Earthjustice Supports Listing of Polar Bear as Threatened
Statement from Earthjustice attorney Clayton Jernigan regarding proposed Endangered Species Act protections for polar bears.
Clayton Jernigan, Earthjustice, (907) 586-2751
The following is a statement presented at the March 5 public hearing in Washington DC regarding the U.S. Fish and Wildlife Service’s proposal to list the polar bear as a threatened species under the Endangered Species Act.
“Earthjustice supports the Fish and Wildlife Service’s proposal to list polar bears as threatened under the Endangered Species Act, and we applaud the Service’s science-based determination that global warming presents a serious threat to the continued survival of the species.
“The Service correctly reports that global warming has weakened polar bears’ physical condition and inhibited polar bears’ reproductive success and ultimately their survival. The scientific literature supports the Service’s conclusion that as warming temperatures cause further sea-ice retreat, these adverse effects will worsen, resulting in precipitous declines in polar bear populations. Recent evidence showing not only declining populations, but also alarming signs such as cannibalism and drowning, demonstrates the urgency behind this proposal to list the species.

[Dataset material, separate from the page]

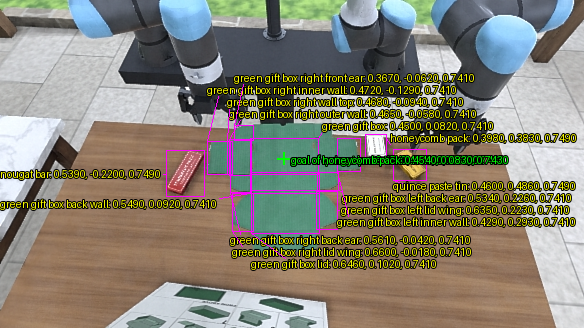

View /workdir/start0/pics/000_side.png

“We applaud the Fish and Wildlife Service for recognizing that polar bears face a severe threat from the loss of sea ice. Before finally listing the polar bear, however, we encourage the government to fully account for the loss to and damage of polar bear habitat due to the combination of global climate change and oil and gas development in the Arctic, as part of a cumulative review of all factors that contribute to the destruction of polar bear habitat.
“We also ask the Service to rethink its decision to define the ‘foreseeable future’ in the polar bear listing proposal as just forty-five years. The scientific community typically conducts population viability analyses over a time frame of one-hundred years or longer. For example, the National Marine Fisheries Service employed a one-hundred year time frame to assess threats when listing the Steller sea lion, a species which has a similar life-history to polar bears, but a far shorter reproductive interval. We urge the Service to employ a time frame of at least one-hundred years in reaching a final decision to list polar bears.
“Finally, Americans understand that you cannot protect a species without protecting the places it calls home. We are pleased that the Service has thoroughly chronicled polar bears’ dependence on sea-ice, which always has been a dynamic habitat. We strongly urge the Service to designate critical habitat at this time in order not only to comply with the Endangered Species Act, but more importantly to ensure the continued existence of polar bears. At the very least, critical habitat should include all areas of the Chukchi, Beaufort, and Bering Seas that are seasonally covered by sea-ice, as well as coastal areas that offer potential denning habitat, and those which are used by polar bears during the open water period for movement, feeding and resting.
“Thank you for this opportunity to speak. In light of the serious threats to the polar bear’s sea ice habitat, Earthjustice applauds the proposals to list the polar bear under the Endangered Species Act, and hopes that this important listing is finalized as soon as possible.”
 62 Fed. Reg. 24345, 24346 (May 5, 1997).